Pierre smirked, "Maka, I watched Aardig repel entire armies single-handedly with her battalion of flying swords. The best my magi powers could do was ensure everyone always knew when to carry an umbrella."
Maka did her best to suppress a smirk at this last comment, which caused Pierre to start laughing again.
"Barometric pressures is something they have studied here on Earth. I believe that's what my ability is - Like cows or dogs, I can sense when a storm or earthquake is coming. Not entirely useless in daily life but certainly not much compared to Aardig."
Maka frowned, unable to properly think of a counterargument to Pierre's logic. She wanted to say all powers and warriors had their place and were important to a team of adventurers but struggled to find the right phrasing, worrying it would come out crass.
She had noticed this often about Pierre since that night when he had broken down in her arms: he was certainly more open with her now about his past and feelings, which she felt was a good thing - But that openness brought with it a great deal of sour memories and sorrowful thoughts, things Pierre had kept to himself for a long time, expressing his feelings only cryptically through his writing.

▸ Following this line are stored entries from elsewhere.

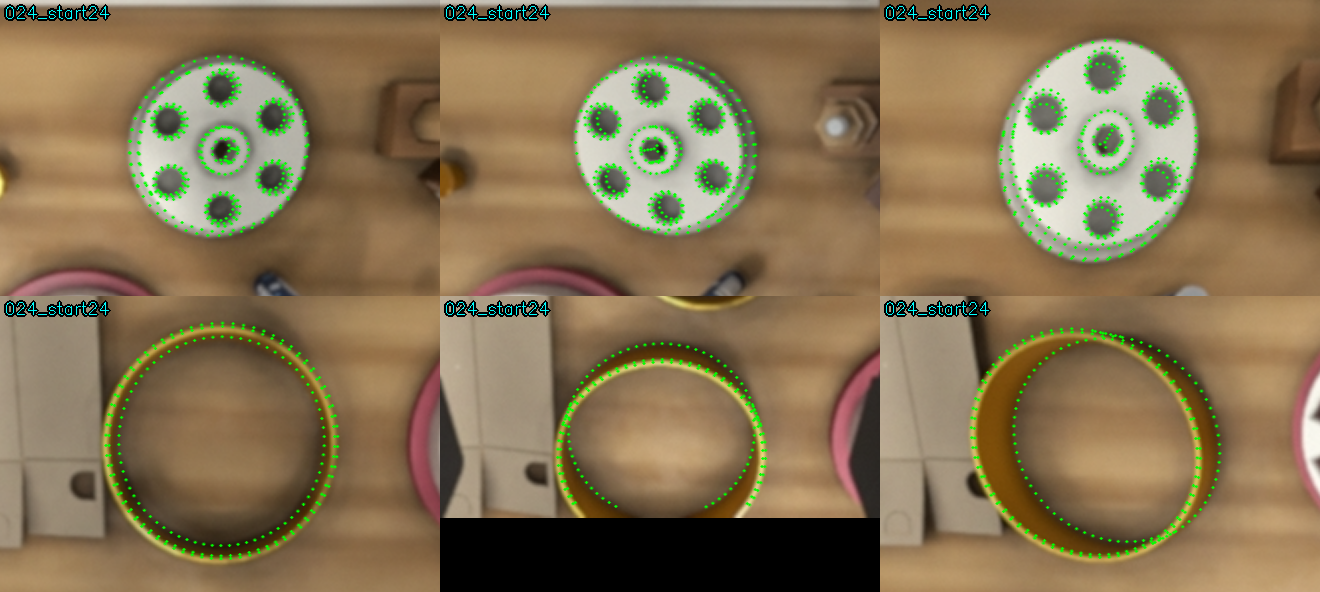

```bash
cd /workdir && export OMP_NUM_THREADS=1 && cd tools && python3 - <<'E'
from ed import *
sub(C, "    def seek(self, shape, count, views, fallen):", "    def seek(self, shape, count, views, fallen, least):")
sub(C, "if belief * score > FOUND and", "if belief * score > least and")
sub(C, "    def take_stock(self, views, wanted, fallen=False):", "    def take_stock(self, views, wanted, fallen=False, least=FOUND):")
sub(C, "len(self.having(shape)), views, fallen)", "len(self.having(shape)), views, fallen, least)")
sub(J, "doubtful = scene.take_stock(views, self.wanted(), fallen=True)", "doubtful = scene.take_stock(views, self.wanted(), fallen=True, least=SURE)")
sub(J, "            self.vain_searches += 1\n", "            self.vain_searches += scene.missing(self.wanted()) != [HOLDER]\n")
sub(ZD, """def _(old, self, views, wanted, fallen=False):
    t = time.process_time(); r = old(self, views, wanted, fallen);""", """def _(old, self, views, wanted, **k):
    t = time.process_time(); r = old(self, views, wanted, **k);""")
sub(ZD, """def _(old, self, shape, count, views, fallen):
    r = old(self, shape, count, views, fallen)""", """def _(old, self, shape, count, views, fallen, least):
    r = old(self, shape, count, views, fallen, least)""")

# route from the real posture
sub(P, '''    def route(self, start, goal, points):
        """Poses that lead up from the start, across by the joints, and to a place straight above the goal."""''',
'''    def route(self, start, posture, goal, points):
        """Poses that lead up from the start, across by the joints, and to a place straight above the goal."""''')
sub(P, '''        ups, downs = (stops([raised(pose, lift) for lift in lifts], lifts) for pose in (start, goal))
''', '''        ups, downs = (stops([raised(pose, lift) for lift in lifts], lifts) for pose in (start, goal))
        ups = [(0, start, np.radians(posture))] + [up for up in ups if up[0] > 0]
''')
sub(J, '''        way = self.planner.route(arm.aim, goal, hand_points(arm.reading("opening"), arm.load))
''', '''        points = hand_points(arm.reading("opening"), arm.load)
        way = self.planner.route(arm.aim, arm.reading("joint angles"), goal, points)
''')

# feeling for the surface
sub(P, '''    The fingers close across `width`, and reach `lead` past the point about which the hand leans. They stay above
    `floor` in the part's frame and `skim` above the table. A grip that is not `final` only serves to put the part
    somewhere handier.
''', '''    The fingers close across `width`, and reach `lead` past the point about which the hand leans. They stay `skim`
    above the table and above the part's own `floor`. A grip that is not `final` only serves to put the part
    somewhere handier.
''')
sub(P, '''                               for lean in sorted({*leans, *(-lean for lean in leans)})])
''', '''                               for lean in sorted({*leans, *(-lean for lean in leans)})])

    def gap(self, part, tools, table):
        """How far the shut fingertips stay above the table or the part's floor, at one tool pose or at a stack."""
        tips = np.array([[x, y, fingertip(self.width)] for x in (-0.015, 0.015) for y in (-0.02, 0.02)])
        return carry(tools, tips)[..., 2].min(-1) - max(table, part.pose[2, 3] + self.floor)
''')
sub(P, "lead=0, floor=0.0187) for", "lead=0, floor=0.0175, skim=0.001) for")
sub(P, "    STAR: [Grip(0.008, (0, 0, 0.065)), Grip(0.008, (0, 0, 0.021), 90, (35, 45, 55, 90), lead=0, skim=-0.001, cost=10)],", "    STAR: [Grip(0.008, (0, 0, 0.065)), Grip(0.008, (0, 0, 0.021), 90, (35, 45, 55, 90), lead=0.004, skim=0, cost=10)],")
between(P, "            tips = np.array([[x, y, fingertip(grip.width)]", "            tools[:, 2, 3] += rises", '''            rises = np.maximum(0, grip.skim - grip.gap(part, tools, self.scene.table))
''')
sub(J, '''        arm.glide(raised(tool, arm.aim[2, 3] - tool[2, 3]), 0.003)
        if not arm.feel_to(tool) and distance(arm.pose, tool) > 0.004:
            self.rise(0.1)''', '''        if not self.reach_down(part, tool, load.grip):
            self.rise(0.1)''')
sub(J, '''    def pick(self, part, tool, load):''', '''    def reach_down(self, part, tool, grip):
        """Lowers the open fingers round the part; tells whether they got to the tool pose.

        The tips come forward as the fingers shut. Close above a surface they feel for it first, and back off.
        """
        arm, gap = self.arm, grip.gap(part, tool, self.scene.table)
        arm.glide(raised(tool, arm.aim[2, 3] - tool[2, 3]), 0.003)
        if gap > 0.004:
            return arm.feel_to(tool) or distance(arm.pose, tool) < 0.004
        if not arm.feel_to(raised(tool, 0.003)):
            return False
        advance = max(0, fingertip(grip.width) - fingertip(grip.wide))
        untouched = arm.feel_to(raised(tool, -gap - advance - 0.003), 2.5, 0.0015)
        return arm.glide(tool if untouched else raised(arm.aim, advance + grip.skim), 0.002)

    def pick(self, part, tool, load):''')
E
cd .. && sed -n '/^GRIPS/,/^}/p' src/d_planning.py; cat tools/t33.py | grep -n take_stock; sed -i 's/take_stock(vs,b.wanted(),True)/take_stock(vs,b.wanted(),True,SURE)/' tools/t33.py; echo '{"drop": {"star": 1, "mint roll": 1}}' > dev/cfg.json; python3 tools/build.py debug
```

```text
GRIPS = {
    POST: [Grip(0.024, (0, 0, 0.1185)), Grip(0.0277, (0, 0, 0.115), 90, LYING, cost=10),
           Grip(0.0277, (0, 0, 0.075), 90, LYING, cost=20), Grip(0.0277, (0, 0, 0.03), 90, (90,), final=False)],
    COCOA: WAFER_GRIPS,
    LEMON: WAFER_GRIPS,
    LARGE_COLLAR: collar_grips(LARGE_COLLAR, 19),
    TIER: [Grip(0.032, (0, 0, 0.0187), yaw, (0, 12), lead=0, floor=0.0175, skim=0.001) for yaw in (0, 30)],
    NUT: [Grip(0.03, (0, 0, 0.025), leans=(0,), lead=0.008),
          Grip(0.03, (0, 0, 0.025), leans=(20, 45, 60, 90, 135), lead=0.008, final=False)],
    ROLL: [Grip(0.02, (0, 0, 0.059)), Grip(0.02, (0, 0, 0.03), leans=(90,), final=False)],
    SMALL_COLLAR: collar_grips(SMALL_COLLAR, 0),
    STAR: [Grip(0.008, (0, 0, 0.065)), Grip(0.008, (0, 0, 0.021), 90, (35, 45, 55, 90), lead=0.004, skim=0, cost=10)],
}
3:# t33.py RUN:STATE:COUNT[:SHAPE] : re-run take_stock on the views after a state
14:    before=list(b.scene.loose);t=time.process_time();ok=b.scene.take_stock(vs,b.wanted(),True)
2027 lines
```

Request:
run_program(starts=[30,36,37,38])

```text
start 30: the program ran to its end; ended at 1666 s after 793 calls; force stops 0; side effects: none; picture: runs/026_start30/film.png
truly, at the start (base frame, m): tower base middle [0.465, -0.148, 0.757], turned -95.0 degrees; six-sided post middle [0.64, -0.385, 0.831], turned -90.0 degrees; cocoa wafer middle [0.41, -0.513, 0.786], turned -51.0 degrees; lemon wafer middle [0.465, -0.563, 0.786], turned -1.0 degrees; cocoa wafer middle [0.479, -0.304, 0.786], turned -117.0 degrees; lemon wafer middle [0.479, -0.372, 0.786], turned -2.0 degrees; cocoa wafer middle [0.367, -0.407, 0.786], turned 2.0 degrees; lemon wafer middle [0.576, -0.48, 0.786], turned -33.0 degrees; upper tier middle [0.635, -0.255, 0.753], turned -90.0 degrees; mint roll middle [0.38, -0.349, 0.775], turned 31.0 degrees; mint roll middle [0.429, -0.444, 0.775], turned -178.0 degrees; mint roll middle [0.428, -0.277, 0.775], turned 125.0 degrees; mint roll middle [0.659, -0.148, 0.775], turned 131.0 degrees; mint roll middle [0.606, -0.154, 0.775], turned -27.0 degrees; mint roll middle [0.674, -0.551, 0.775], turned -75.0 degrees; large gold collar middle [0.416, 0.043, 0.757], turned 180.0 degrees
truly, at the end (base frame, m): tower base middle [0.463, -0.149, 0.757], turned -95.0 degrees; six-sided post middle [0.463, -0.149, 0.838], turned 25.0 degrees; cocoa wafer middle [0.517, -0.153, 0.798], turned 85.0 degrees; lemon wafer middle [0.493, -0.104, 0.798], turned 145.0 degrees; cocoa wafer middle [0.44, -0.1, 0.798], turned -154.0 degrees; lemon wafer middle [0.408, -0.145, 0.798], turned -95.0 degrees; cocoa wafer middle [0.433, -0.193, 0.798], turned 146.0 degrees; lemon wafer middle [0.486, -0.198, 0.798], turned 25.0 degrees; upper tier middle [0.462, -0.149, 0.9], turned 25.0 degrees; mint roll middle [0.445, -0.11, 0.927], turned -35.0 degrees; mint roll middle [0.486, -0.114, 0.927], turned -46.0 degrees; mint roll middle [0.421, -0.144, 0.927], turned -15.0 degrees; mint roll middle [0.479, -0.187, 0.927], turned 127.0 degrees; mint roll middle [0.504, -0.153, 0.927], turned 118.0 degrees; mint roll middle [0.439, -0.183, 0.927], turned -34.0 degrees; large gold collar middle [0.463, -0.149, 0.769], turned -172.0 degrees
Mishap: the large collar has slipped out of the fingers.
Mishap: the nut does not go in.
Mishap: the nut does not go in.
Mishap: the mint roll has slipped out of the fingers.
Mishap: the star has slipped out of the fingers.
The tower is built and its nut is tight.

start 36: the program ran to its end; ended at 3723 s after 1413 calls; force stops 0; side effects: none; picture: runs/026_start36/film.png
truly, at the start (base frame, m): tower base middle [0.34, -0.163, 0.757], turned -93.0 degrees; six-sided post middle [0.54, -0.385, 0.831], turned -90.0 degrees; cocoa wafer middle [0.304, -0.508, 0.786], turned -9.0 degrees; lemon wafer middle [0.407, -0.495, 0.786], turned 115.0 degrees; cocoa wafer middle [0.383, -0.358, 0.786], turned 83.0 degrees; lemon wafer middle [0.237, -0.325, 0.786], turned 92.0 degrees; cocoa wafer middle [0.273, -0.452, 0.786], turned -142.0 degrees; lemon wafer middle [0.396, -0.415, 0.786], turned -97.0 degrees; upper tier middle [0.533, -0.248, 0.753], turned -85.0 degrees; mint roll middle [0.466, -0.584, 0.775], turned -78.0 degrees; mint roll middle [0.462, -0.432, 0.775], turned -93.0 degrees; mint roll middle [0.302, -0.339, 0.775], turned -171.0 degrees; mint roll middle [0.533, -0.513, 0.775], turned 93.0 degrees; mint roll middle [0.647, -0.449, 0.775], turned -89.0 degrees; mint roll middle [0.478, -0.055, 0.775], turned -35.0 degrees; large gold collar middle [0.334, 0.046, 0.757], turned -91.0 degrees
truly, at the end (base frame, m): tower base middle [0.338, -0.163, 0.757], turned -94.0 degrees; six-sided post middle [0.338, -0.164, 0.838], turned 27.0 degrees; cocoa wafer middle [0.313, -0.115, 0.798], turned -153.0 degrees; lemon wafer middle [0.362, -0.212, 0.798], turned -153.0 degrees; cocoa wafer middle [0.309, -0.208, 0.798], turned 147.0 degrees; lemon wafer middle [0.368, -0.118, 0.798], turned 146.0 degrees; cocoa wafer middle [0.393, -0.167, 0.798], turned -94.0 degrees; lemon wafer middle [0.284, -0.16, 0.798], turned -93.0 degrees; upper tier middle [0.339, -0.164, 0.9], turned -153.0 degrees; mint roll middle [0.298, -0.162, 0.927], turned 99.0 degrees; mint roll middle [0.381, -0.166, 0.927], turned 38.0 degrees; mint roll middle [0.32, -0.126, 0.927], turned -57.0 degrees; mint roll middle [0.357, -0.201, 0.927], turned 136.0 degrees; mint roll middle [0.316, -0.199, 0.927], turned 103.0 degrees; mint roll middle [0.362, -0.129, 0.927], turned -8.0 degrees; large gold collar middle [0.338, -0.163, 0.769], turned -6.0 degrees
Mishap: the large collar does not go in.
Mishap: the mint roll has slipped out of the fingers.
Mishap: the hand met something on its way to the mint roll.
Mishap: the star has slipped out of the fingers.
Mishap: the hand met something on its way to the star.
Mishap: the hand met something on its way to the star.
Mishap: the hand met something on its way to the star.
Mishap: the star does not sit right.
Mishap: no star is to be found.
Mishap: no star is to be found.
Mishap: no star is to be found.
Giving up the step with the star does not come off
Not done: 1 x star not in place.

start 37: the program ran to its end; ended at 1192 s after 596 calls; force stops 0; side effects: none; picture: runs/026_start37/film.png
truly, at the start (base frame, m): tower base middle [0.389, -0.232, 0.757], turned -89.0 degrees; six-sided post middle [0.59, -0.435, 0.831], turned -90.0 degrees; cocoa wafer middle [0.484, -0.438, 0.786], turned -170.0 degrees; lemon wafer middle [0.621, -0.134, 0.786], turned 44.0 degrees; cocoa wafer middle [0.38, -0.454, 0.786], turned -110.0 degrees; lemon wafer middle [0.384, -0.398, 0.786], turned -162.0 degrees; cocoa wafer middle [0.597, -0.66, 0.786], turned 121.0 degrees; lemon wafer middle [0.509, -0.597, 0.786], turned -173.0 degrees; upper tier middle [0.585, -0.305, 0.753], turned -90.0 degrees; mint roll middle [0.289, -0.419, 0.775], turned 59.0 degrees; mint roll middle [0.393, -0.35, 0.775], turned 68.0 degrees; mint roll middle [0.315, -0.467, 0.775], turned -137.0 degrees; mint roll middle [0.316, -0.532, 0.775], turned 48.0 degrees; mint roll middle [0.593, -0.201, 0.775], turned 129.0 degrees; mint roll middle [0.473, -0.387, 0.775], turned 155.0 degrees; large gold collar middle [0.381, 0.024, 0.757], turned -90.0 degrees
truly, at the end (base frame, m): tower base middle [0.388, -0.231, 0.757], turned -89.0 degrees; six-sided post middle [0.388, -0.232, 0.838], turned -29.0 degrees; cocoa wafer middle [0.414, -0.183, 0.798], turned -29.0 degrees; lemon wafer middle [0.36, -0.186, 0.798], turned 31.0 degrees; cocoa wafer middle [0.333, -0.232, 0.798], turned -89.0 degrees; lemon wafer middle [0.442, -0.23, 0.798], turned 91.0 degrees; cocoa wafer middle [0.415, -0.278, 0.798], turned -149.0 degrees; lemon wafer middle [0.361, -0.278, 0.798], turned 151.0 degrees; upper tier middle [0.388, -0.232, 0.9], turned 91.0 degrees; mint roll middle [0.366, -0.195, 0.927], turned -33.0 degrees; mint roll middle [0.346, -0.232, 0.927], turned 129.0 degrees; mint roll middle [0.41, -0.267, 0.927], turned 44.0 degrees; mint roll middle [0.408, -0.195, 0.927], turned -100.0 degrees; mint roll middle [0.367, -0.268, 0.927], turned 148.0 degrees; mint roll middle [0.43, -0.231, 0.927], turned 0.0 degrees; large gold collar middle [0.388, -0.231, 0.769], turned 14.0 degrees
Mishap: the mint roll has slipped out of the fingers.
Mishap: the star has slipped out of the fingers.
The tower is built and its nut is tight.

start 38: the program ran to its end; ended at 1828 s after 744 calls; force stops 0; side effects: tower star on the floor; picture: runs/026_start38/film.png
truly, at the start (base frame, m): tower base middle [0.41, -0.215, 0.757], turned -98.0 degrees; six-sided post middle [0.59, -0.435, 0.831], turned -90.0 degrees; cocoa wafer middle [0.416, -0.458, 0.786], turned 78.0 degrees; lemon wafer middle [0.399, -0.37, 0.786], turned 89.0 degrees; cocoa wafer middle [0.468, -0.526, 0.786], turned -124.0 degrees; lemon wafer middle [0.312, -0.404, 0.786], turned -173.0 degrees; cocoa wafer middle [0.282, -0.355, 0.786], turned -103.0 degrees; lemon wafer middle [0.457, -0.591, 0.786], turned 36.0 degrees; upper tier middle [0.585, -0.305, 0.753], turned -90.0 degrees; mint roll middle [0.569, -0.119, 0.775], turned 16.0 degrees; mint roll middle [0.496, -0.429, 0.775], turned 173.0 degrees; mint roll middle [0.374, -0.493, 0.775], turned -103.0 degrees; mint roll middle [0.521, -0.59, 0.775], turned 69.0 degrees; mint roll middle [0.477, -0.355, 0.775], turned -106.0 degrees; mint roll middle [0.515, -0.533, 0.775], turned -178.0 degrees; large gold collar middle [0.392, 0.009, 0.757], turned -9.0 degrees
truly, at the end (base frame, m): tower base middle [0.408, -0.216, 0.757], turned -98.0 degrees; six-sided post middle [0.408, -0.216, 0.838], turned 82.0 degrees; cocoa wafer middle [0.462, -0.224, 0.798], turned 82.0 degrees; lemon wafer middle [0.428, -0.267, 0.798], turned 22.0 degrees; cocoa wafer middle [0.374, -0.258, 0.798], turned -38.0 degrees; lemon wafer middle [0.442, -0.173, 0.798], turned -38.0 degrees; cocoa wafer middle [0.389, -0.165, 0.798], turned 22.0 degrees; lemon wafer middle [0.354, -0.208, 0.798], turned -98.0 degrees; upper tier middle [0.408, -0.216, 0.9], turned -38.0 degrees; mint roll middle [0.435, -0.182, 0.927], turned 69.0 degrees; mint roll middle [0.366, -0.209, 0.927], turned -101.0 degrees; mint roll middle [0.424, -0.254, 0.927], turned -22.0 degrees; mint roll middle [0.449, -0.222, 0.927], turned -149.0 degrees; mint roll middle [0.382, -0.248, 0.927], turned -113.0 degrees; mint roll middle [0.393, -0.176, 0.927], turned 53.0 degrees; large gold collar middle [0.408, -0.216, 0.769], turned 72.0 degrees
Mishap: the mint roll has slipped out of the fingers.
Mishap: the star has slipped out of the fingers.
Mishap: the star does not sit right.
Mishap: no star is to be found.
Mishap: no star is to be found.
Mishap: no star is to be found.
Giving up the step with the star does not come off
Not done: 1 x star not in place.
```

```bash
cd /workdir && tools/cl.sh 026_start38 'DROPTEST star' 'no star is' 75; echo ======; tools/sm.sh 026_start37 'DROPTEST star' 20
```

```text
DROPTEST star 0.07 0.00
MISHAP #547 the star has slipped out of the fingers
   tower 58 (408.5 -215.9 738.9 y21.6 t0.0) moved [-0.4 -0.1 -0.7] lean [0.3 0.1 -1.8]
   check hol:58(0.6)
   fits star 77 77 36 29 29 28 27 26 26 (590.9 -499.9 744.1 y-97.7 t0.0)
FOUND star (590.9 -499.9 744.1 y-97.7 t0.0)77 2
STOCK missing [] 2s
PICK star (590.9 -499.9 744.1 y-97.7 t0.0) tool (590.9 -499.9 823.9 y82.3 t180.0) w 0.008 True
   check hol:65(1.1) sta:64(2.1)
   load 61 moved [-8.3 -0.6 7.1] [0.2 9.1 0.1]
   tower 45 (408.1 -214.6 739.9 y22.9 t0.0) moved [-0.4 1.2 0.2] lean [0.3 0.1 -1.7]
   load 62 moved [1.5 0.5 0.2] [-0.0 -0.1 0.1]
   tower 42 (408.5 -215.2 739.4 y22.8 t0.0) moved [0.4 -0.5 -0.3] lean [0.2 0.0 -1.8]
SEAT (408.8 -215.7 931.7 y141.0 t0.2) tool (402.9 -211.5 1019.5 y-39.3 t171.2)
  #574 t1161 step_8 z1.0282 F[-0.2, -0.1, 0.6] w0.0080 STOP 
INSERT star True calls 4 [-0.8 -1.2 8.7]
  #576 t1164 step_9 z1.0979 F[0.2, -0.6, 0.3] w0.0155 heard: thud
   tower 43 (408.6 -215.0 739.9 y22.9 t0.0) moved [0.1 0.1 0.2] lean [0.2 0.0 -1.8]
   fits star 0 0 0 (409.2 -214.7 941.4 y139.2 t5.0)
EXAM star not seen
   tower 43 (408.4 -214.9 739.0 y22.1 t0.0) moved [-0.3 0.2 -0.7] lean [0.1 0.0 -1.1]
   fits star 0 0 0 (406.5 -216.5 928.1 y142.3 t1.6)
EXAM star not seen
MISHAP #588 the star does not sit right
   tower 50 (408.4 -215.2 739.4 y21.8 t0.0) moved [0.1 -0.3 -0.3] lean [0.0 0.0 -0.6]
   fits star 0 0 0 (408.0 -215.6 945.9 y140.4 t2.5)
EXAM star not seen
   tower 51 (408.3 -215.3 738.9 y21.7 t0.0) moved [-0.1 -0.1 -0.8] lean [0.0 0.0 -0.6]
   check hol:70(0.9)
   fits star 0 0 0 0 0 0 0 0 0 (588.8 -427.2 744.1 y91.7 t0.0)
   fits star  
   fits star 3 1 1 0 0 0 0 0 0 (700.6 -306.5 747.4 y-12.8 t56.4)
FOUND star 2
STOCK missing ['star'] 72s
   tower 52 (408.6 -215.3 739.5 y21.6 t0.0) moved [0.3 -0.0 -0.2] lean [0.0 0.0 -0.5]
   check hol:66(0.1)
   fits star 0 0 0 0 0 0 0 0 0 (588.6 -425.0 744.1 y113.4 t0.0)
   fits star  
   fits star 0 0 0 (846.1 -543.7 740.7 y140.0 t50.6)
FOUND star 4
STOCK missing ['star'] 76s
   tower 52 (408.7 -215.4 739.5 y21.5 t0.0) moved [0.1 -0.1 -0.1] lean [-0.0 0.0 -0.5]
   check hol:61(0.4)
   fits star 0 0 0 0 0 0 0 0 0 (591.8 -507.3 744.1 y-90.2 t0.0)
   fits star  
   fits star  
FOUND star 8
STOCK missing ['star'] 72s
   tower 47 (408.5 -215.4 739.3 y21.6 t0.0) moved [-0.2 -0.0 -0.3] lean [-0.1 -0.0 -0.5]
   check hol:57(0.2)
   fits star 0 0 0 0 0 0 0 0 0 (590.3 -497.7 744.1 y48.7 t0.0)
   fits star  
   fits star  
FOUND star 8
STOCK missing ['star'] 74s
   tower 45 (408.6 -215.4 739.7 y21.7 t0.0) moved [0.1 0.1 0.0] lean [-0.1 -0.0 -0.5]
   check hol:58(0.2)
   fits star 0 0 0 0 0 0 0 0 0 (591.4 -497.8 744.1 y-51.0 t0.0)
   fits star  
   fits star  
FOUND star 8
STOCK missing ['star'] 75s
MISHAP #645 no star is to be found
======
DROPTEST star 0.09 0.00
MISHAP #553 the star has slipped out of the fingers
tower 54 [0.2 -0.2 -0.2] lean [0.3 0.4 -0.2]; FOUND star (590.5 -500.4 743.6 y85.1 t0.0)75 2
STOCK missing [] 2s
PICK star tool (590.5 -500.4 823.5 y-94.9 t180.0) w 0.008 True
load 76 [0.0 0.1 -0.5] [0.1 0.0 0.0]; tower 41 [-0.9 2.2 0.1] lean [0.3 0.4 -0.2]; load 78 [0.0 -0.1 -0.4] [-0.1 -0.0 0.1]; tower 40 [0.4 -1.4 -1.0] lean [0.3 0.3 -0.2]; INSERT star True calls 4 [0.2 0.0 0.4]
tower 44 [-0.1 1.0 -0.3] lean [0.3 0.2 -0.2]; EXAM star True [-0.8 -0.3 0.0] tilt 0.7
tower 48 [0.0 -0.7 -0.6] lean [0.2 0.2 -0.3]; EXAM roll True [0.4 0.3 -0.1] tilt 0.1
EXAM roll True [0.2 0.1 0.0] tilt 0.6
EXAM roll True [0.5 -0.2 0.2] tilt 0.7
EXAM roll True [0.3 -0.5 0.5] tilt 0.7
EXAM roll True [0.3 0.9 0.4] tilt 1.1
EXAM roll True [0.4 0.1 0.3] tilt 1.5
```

'I shall have to work on this deep-held sadness before Valentine's Day gets here' - Maka lamented internally, but even as she did, Pierre had started off on more reminiscing.
"Don't get me wrong, I don't begrudge her - That's just the way of the world. You can be someone important, maybe a famous hero who slays a great monster - One who gets remembered for generations to come but eventually even that will fade. Ha! You can hardly expect the world to remember everyone who ever lived, now can you?
No only a select few get remembered forever, like Aardig."
"If anything, my biggest regret is probably being made to leave her behind... I know it sounds arrogant - I mean, look up at the sun. Can you relate to the sun? Empathise with it: ever hope to burn a fraction as brightly as it does?
Of course not, but a part of me was content back then to at least be there to catch Aardig when she used her powers too much. That I could at least make sure she never got caught out in the rain. Silly, really I know, the sun doesn't need a passing meteor's kindness, and yet she always seemed so lonely to me..."
Maka watched with a deep sadness of her own as Pierre continued to vent. He sat staring up at the clouds - His hand laid flat against the bench's surface. She slowly reached her hand out to his, suddenly filled with a deep-seated urge to join with him.
"But you were important. You were the reason I wasn't lonely. The most important perso--"
Pierre hopped up from the bench with a start, clearly not having heard what Maka had been mumbling under her breath and inadvertently missing her hand reaching for his, "Enough of this depressing talk, it makes me sound like some old man on his deathbed!" He proclaimed, stretching his stiff shoulders, "I fancy chips, oh and a battered sausage, eh - Healthy eating be damned?! What about you Maka?"
Maka sighed and daintily pushed herself out of the seat before offering a wolfish smile, "Sure, but you’re paying. Take it as punishment for that missed opportunity at happiness just now."
"I always pay! And what missed opportunity?"
"Hmph, if you miss what's right in front of your eyes, you have no one to blame but yourself," she jeered gleefully, smirking as she skipped ahead of Pierre. Her white head of hair blowing gently in the cold February breeze. Pierre smiled as he followed after her. The cost of a meal was indeed a small one to pay for this type of happiness, even if he didn't wholly understand Maka's meaning.